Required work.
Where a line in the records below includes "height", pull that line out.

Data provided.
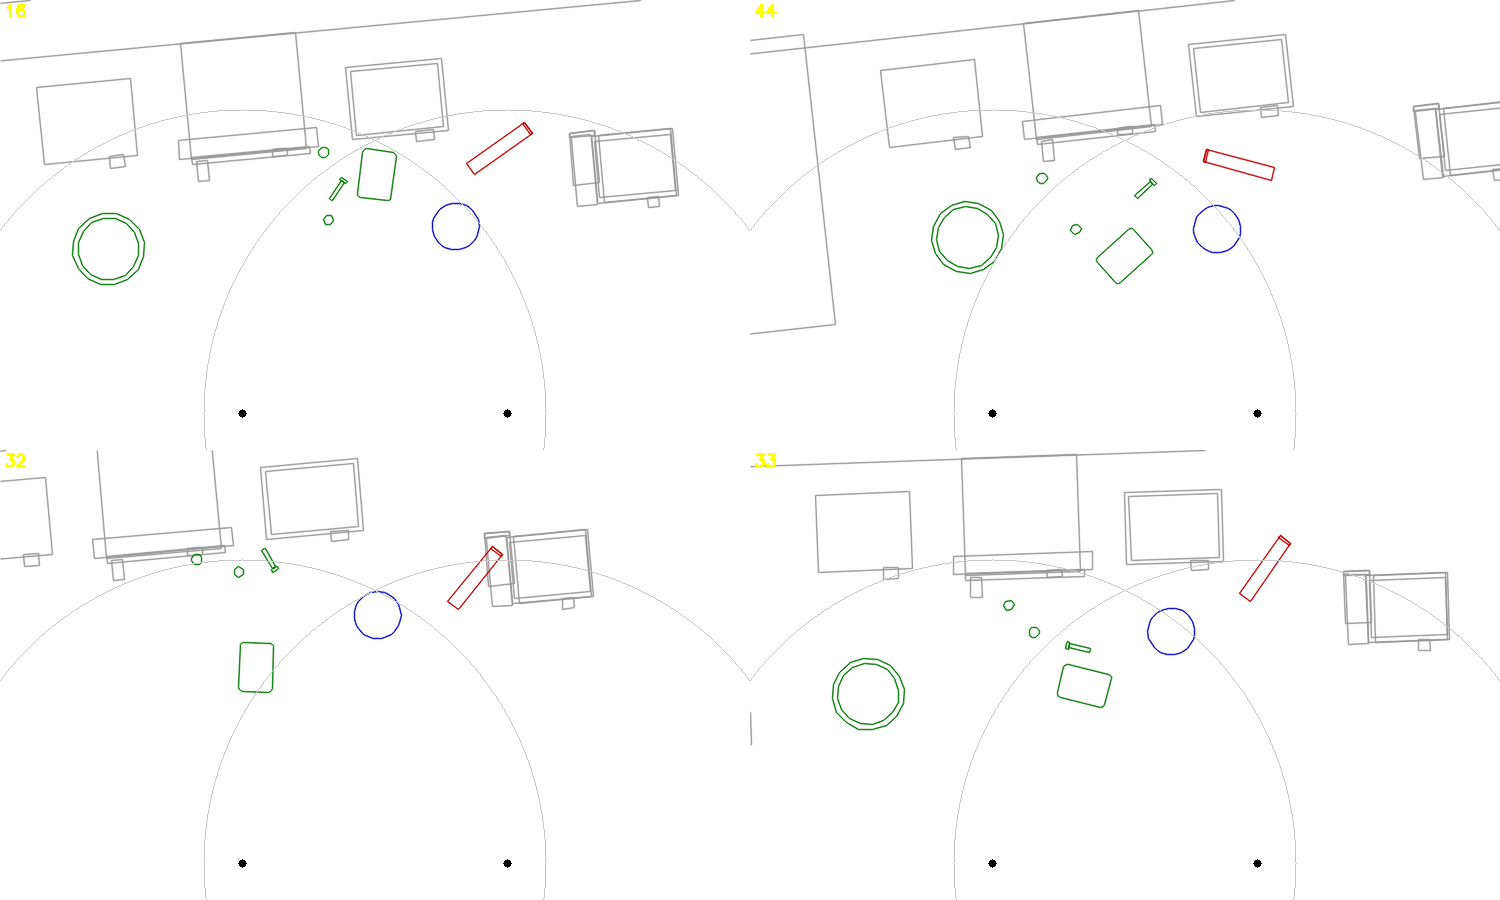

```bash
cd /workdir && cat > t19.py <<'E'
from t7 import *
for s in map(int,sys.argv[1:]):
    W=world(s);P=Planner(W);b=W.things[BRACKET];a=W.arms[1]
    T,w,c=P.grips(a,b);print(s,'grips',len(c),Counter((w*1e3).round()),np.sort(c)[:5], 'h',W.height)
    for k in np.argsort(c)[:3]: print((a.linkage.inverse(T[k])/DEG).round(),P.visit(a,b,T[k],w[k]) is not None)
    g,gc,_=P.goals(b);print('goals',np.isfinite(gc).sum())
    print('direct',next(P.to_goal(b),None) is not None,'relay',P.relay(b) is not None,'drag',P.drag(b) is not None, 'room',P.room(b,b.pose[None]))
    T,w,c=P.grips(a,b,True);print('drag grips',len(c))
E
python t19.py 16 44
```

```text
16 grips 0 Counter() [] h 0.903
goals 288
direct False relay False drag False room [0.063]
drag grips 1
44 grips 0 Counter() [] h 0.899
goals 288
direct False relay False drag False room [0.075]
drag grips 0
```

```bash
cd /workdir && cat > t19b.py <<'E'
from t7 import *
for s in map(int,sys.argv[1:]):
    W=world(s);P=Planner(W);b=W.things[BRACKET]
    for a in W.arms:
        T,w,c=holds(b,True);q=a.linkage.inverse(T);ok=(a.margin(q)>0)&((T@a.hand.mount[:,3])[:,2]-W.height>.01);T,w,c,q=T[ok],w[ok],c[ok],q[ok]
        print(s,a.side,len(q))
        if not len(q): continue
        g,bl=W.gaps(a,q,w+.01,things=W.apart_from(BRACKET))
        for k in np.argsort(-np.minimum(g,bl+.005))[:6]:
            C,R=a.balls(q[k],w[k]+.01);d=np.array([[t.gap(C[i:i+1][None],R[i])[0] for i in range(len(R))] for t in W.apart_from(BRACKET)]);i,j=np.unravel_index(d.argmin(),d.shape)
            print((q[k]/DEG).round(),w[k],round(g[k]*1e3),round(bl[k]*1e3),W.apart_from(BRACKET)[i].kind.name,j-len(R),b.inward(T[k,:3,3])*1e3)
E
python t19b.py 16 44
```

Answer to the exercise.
    T,w,c=P.grips(a,b);print(s,'grips',len(c),Counter((w*1e3).round()),np.sort(c)[:5], 'h',W.height)
        T,w,c=holds(b,True);q=a.linkage.inverse(T);ok=(a.margin(q)>0)&((T@a.hand.mount[:,3])[:,2]-W.height>.01);T,w,c,q=T[ok],w[ok],c[ok],q[ok]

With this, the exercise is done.